General Electric plans to set up a new manufacturing plant at a potential investment of up to $50 million in India, where it also intends to hire 3,000 people for its technology centre here, senior company officials said on Thursday.
"... Between $10 million and $50 million," he told reporters when asked about the investment for the plant, which is planned to manufacture products from across its businesses.
The Vice-President and Managing Director of the GE India Technology Centre, Sanjay M Correa, said GE also is keen to hire 3,000 people for its India Technology Centre, which currently has a 5,000-strong workforce, in the next three years.
The 1.1 million square feet centre here, GE's first and largest integrated multidisciplinary research and product development centre outside the US, elebrated its tenth anniversary on Thursday.
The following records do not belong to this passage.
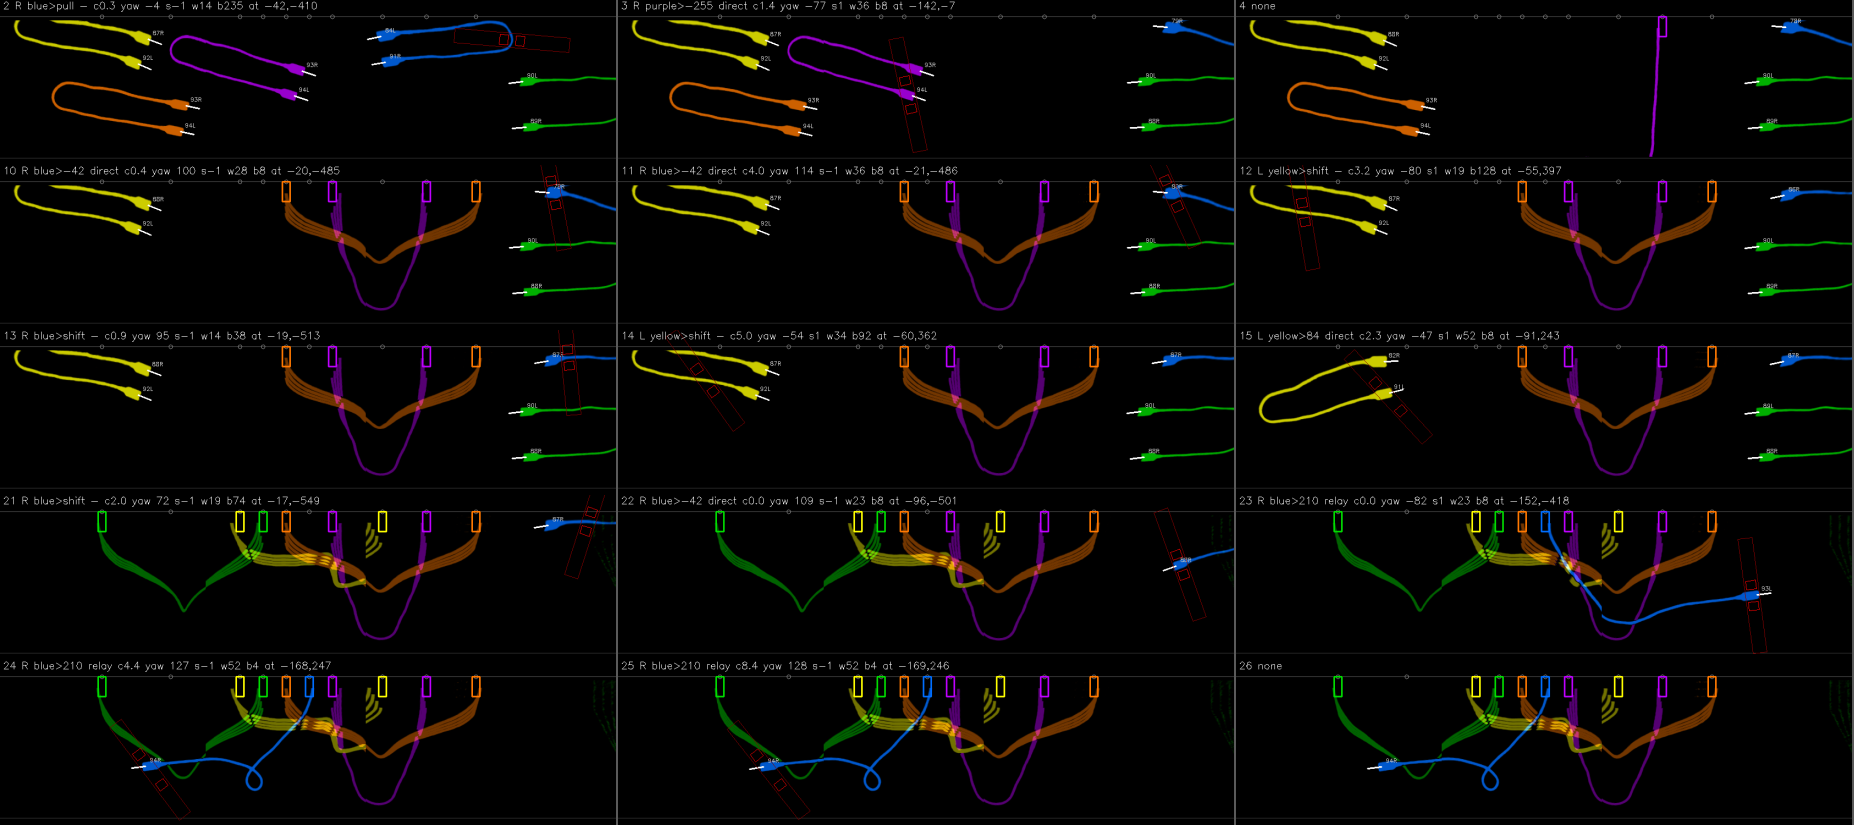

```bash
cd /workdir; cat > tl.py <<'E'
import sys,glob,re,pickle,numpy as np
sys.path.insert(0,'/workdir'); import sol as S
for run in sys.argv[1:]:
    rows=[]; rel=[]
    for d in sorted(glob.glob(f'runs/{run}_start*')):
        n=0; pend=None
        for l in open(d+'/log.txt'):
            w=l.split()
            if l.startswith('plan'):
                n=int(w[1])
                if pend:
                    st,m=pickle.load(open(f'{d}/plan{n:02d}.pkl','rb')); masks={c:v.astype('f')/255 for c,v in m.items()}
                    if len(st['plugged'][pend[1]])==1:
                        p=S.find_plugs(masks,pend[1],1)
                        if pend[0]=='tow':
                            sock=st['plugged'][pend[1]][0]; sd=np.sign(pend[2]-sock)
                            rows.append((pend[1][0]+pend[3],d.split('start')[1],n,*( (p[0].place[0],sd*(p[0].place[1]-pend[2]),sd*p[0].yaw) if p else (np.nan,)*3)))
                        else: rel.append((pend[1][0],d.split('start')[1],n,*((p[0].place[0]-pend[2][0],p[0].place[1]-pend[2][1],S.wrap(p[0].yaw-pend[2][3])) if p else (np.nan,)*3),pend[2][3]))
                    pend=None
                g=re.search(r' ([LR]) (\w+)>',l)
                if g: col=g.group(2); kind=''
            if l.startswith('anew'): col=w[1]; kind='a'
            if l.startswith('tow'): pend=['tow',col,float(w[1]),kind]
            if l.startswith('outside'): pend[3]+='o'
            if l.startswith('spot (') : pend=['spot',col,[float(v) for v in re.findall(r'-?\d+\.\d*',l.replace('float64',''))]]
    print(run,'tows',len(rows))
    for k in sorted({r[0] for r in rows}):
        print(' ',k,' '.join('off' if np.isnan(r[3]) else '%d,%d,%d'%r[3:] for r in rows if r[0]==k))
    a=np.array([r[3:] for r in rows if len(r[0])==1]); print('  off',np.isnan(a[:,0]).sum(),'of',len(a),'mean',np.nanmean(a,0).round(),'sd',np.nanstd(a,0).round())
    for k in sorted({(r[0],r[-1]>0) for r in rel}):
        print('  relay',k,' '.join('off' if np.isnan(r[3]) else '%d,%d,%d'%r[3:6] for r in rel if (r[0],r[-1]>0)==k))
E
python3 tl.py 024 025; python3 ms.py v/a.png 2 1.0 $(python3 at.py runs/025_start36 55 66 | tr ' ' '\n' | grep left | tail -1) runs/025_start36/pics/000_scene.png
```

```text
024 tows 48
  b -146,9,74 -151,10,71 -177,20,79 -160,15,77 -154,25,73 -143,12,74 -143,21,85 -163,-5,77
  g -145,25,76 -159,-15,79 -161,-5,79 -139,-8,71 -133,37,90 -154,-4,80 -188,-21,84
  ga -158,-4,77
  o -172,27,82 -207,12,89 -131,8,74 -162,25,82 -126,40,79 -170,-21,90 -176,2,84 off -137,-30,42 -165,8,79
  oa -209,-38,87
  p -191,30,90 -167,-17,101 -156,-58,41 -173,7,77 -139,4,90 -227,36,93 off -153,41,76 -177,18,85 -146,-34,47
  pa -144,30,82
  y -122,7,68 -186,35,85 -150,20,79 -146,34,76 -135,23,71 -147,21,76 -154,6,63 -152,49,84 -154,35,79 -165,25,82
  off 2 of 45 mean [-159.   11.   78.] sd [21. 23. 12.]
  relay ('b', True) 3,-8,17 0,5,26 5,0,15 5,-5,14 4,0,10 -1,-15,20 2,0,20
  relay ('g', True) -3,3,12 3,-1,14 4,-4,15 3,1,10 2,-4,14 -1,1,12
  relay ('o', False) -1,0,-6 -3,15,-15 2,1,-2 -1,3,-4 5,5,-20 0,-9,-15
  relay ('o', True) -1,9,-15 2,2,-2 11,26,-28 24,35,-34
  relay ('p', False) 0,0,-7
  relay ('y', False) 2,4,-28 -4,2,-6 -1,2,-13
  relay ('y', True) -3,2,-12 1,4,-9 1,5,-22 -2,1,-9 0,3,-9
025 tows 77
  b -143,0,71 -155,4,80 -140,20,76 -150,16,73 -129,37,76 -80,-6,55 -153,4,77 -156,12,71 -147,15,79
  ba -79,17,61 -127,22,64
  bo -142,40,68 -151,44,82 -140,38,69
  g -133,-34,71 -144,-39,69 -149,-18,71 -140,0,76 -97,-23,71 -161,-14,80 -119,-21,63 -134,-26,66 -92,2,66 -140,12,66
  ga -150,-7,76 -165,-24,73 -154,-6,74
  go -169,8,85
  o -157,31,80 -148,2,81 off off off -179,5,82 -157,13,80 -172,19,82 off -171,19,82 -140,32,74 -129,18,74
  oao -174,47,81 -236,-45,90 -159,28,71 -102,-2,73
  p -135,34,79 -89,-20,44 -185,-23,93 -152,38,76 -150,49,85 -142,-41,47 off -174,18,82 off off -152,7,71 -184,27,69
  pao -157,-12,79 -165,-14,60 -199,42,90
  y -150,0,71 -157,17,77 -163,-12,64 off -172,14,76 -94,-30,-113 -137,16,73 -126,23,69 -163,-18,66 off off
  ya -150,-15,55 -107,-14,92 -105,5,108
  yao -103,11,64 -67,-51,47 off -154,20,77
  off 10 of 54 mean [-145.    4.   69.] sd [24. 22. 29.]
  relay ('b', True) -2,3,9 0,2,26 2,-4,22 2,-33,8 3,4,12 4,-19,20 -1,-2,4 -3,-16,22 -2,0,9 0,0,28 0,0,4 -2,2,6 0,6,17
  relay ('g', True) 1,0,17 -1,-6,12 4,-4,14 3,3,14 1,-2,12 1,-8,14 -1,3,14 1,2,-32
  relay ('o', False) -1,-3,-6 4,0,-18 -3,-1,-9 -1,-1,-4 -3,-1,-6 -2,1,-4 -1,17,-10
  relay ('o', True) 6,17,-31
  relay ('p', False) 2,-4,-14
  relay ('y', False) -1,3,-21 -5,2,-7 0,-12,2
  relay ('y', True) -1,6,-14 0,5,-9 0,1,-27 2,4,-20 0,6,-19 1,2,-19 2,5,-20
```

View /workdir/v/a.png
This centre, for which the company has invested $175 million, has so far filed more than 1,000 patents, out of which more than 140 have been granted.
Correa said the technology centre here is working on key technologies that will help roll-out products in areas such as healthcare and energy, such as generators using bio-mass, high-density batteries, hybrid locomotives and thin-film solar and digital pathology, in the coming months.
Flannery said that GE, a leading infrastructure, healthcare and financial services company, will foray into the nuclear power business in India as the market develops in the country.
GE India, which employs 12,000 people across India, earned $1.6 billion in 2009, comprising local sales, exports and joint venture revenues. GE Global Research Senior Vice-President and Director Mark M Little said the company plans to open a technology centre in Brazil.